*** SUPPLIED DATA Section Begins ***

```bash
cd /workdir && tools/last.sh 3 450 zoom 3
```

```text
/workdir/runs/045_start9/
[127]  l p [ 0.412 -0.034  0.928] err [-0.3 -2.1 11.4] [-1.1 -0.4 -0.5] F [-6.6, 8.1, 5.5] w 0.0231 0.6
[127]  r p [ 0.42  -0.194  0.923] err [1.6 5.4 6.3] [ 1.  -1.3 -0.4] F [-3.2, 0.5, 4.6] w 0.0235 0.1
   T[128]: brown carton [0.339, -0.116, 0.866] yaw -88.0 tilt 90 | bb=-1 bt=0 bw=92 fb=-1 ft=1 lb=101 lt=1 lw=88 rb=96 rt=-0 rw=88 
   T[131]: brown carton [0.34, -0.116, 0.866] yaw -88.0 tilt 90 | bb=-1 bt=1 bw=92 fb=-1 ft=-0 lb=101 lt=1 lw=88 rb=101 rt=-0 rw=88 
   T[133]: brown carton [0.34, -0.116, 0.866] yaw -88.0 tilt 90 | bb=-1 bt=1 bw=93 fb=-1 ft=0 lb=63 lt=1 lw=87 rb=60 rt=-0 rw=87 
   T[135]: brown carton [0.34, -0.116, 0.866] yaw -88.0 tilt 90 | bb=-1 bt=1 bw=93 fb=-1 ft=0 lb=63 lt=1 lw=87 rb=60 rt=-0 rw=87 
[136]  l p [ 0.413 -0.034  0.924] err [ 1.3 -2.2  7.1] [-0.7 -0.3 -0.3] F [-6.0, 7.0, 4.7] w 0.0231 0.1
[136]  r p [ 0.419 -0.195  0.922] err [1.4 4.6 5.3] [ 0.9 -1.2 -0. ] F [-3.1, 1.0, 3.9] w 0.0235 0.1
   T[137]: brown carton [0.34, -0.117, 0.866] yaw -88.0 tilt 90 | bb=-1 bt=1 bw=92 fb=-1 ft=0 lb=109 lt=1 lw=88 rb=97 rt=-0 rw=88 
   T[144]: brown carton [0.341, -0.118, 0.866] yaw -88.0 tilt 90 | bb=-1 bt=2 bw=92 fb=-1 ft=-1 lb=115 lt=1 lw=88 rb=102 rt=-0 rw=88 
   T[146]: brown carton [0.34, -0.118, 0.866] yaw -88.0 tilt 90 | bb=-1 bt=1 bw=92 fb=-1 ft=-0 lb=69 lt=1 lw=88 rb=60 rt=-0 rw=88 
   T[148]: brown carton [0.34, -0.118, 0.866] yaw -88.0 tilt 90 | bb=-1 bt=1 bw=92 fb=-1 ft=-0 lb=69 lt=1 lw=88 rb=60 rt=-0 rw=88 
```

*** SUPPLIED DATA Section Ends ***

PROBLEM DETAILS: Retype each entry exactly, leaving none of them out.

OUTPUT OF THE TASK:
```bash
cd /workdir && tools/last.sh 3 450 zoom 3
```

```text
/workdir/runs/045_start9/
[127]  l p [ 0.412 -0.034  0.928] err [-0.3 -2.1 11.4] [-1.1 -0.4 -0.5] F [-6.6, 8.1, 5.5] w 0.0231 0.6
[127]  r p [ 0.42  -0.194  0.923] err [1.6 5.4 6.3] [ 1.  -1.3 -0.4] F [-3.2, 0.5, 4.6] w 0.0235 0.1
   T[128]: brown carton [0.339, -0.116, 0.866] yaw -88.0 tilt 90 | bb=-1 bt=0 bw=92 fb=-1 ft=1 lb=101 lt=1 lw=88 rb=96 rt=-0 rw=88 
   T[131]: brown carton [0.34, -0.116, 0.866] yaw -88.0 tilt 90 | bb=-1 bt=1 bw=92 fb=-1 ft=-0 lb=101 lt=1 lw=88 rb=101 rt=-0 rw=88 
   T[133]: brown carton [0.34, -0.116, 0.866] yaw -88.0 tilt 90 | bb=-1 bt=1 bw=93 fb=-1 ft=0 lb=63 lt=1 lw=87 rb=60 rt=-0 rw=87 
   T[135]: brown carton [0.34, -0.116, 0.866] yaw -88.0 tilt 90 | bb=-1 bt=1 bw=93 fb=-1 ft=0 lb=63 lt=1 lw=87 rb=60 rt=-0 rw=87 
[136]  l p [ 0.413 -0.034  0.924] err [ 1.3 -2.2  7.1] [-0.7 -0.3 -0.3] F [-6.0, 7.0, 4.7] w 0.0231 0.1
[136]  r p [ 0.419 -0.195  0.922] err [1.4 4.6 5.3] [ 0.9 -1.2 -0. ] F [-3.1, 1.0, 3.9] w 0.0235 0.1
   T[137]: brown carton [0.34, -0.117, 0.866] yaw -88.0 tilt 90 | bb=-1 bt=1 bw=92 fb=-1 ft=0 lb=109 lt=1 lw=88 rb=97 rt=-0 rw=88 
   T[144]: brown carton [0.341, -0.118, 0.866] yaw -88.0 tilt 90 | bb=-1 bt=2 bw=92 fb=-1 ft=-1 lb=115 lt=1 lw=88 rb=102 rt=-0 rw=88 
   T[146]: brown carton [0.34, -0.118, 0.866] yaw -88.0 tilt 90 | bb=-1 bt=1 bw=92 fb=-1 ft=-0 lb=69 lt=1 lw=88 rb=60 rt=-0 rw=88 
   T[148]: brown carton [0.34, -0.118, 0.866] yaw -88.0 tilt 90 | bb=-1 bt=1 bw=92 fb=-1 ft=-0 lb=69 lt=1 lw=88 rb=60 rt=-0 rw=88 
```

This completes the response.